I have also, in the past, been exposed by my own carelessness. I liked to leave the window in the bathroom open back home in New Brunswick. (I type that phrase so often now I’m starting to feel like Rose from Golden Girls - “Back in St. Olaf…”). I stepped out of the tub one day to bask in the glorious rays of sunlight… only to find the construction workers our neighbour had hired to repair stuff at the blueberry processing plant behind our house were having their lunch. Also pointing and laughing. (Is it just me? Did I choose my husband because he looks funny naked, too?) My reaction was to yell out “I AM NOT ASHAMED!” and pull the blinds, and listen to them laugh harder.

Naked people are funny. Apparently.

Geez, no kidding. That’s a real blow to a guy’s ego. No wonder he’s leaving you for a couple of old ladies with a sense of humor.

I had a classmate who shared that philosophy (spoken in a deep Scots burr):
“They’ve alrready seen one, and if they haven’t, they’ll learrrn somethin’.”

Ben voyons !

Anyway, I like wandering around in my altogether pre- and post-shower, and my back window overlooks an alley. So I have taken the precaution of installing curtains, translucent enough to leave the room sunlit but opaque enough to prevent any unintentional Matt-viewings.

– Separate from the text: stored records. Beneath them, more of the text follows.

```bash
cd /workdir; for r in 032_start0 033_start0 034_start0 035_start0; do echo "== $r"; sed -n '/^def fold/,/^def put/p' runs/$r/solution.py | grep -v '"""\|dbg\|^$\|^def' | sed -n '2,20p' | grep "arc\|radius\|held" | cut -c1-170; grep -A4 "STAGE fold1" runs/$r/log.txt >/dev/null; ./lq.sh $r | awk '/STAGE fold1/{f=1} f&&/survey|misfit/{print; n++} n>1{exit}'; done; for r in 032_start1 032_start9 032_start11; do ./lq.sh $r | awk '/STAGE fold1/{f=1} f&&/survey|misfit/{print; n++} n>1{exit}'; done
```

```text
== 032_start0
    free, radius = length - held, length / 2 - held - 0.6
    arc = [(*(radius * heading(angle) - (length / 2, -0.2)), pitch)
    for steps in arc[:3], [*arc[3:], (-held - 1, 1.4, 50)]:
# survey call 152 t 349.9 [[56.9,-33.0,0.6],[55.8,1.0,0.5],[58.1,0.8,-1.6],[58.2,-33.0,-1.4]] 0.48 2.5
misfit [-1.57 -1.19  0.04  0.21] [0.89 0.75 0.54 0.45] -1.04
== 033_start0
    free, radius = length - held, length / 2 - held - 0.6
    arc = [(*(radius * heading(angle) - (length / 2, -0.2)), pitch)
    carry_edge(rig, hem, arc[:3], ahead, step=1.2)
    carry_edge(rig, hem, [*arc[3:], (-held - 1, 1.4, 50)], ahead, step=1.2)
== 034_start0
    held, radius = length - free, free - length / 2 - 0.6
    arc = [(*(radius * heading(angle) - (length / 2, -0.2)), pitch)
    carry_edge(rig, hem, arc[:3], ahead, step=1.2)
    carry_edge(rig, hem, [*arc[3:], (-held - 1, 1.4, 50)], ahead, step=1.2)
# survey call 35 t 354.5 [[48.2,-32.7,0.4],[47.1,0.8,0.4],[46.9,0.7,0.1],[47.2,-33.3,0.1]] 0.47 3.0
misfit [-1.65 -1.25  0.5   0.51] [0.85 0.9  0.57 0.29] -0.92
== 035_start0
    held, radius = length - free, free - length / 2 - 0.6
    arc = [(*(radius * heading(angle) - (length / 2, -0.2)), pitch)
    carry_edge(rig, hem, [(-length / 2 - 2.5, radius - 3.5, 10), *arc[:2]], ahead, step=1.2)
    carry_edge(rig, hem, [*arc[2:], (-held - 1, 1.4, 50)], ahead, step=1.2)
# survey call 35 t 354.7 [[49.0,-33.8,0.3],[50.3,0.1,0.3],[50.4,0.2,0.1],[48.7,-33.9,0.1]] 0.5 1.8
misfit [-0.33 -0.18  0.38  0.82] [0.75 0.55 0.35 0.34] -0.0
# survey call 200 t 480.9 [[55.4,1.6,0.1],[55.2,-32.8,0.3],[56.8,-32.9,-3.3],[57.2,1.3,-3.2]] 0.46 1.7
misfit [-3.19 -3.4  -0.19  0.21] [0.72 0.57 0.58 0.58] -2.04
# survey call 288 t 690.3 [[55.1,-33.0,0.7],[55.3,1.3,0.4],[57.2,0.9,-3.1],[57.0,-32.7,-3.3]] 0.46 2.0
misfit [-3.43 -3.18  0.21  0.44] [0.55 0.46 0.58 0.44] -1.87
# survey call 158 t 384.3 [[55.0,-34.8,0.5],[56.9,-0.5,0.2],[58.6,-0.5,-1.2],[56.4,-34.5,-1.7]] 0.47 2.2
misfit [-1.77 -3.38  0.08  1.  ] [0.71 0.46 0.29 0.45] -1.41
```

at least you are married to the nudist in your house. all my male flatmates are exactly the same, they are perfectly happy to wander into the kitchen naked to get something to eat. scares the crap out of the nice catholic schoolgirl who is also living with us.

:stuck_out_tongue:

For whatever weird reason, we’re not to put up curtains in our apartment (no curtainrods installed, and I suppose the landlord doesn’t want large holes in the walls)… but the funniest part of this statement, at least to me, is that my husband’s first name is also Matt. :smiley:

“Unintentional Matt-viewings” is going to become a catch-phrase in this household, I can guarantee that.